In light of yesterday’s other news, I was excited to see this announcement from Nick Mamatas later in the day. It looks like anime/manga giant Viz Media is going to publish Japanese science fiction in translation. The new imprint, Haikasoru, will be run by Mamatas. They plan on releasing 12 novels a year. The first novel up is The Lord of the Sands of Time (shown left). Pursuant to my interests, I notice that one of the titles coming this year is a short-fiction collection (quoted from the official announcement):
ZOO by Otsuichi – Price: $13.99 U.S./CAN $16.00
ZOO presents eleven stories of dark fantasy and science fiction by one of Japan’s hottest authors. “The White Hut In The Forest” is the story of a man with a hole in his head and a charming home made from some strange materials. “Song of the Sunny Spot” is a rendition of the classic story of the Earth’s last man…and his charming companion. And in the book’s eponymous tale, a man sees his dead girlfriend’s corpse decompose, one gristly Polaroid snapshot at a time. ZOO sold over 740,000 copies in Japan and was also turned into a successful Japanese film. Available in September 2009.
This is the type of thing that excites me: getting the chance to read the fiction that other countries read. I wish there were more opportunities for publishing things like this, and I’m not alone. There are a lot of countries that don’t speak English as their primary language that are publishing original science fiction, so what’s it like? What is the fiction in Science Fiction World like? How does it compare to English-language science fiction?
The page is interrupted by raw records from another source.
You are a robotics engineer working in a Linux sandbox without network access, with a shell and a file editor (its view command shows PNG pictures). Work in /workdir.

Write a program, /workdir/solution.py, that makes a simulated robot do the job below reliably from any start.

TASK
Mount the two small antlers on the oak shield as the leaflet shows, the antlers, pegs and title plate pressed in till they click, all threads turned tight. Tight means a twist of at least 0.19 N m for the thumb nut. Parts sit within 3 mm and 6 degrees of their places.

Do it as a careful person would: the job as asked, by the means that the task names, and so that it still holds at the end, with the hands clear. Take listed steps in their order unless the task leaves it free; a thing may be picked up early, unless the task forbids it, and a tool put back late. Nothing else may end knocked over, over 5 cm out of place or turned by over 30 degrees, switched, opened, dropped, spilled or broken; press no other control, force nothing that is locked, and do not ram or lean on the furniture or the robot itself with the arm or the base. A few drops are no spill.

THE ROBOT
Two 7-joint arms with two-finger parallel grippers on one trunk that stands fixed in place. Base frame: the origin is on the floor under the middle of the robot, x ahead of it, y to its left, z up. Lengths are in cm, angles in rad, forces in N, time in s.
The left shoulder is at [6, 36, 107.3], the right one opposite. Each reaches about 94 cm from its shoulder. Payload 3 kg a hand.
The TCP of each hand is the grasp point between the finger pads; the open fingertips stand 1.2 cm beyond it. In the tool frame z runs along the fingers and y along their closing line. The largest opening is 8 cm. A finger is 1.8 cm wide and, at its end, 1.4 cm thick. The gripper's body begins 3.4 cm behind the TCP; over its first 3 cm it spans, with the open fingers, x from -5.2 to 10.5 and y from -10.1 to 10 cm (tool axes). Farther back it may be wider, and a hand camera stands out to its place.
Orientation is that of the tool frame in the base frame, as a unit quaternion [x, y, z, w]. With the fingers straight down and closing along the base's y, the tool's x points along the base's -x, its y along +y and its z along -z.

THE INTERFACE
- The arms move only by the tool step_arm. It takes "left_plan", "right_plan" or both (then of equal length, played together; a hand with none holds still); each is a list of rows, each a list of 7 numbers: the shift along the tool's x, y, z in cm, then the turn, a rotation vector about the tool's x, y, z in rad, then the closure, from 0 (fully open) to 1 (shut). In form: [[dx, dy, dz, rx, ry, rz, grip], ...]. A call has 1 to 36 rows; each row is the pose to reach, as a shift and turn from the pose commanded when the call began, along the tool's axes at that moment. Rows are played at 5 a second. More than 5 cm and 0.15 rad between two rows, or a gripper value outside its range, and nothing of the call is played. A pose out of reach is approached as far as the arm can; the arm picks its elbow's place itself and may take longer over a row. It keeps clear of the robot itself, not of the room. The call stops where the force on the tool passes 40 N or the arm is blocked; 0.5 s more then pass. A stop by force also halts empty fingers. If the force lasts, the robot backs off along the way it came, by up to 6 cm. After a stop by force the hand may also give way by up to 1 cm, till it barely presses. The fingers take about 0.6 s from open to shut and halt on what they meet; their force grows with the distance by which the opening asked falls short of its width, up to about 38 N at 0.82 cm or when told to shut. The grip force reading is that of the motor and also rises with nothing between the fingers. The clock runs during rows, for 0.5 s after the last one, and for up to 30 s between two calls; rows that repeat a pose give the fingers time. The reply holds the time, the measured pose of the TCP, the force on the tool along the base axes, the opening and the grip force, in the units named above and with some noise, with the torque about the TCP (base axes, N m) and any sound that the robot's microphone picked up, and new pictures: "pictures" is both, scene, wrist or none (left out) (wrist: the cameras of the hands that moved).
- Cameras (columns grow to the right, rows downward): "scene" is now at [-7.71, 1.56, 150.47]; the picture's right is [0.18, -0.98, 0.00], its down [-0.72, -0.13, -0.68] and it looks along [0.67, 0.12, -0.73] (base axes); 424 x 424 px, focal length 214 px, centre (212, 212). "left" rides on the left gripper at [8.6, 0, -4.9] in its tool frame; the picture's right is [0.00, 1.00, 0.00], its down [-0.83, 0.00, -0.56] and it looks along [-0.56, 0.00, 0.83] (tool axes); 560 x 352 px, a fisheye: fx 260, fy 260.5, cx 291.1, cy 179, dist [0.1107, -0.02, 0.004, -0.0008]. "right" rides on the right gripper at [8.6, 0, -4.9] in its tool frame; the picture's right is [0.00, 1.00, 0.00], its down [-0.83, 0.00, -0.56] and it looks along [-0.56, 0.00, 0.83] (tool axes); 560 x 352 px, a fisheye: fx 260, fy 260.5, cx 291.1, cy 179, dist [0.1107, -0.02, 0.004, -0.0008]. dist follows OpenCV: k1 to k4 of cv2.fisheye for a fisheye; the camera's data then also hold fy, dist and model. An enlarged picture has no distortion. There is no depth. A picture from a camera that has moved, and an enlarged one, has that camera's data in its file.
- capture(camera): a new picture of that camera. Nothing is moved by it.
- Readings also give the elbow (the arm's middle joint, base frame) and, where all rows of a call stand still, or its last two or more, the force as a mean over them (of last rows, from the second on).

I know that the fiction created in different cultures might have difficulty translating, i.e., something might be culturally obvious to a Chinese audience that an American audience wouldn’t pick up. But I think the potential is too great to truly worry about that. Of course, in these times it would be tough to find a place to publish genre literature in translation. Viz Media does have a built-in audience of Japanophiles who should pick up on the books, and I know that I’m interested.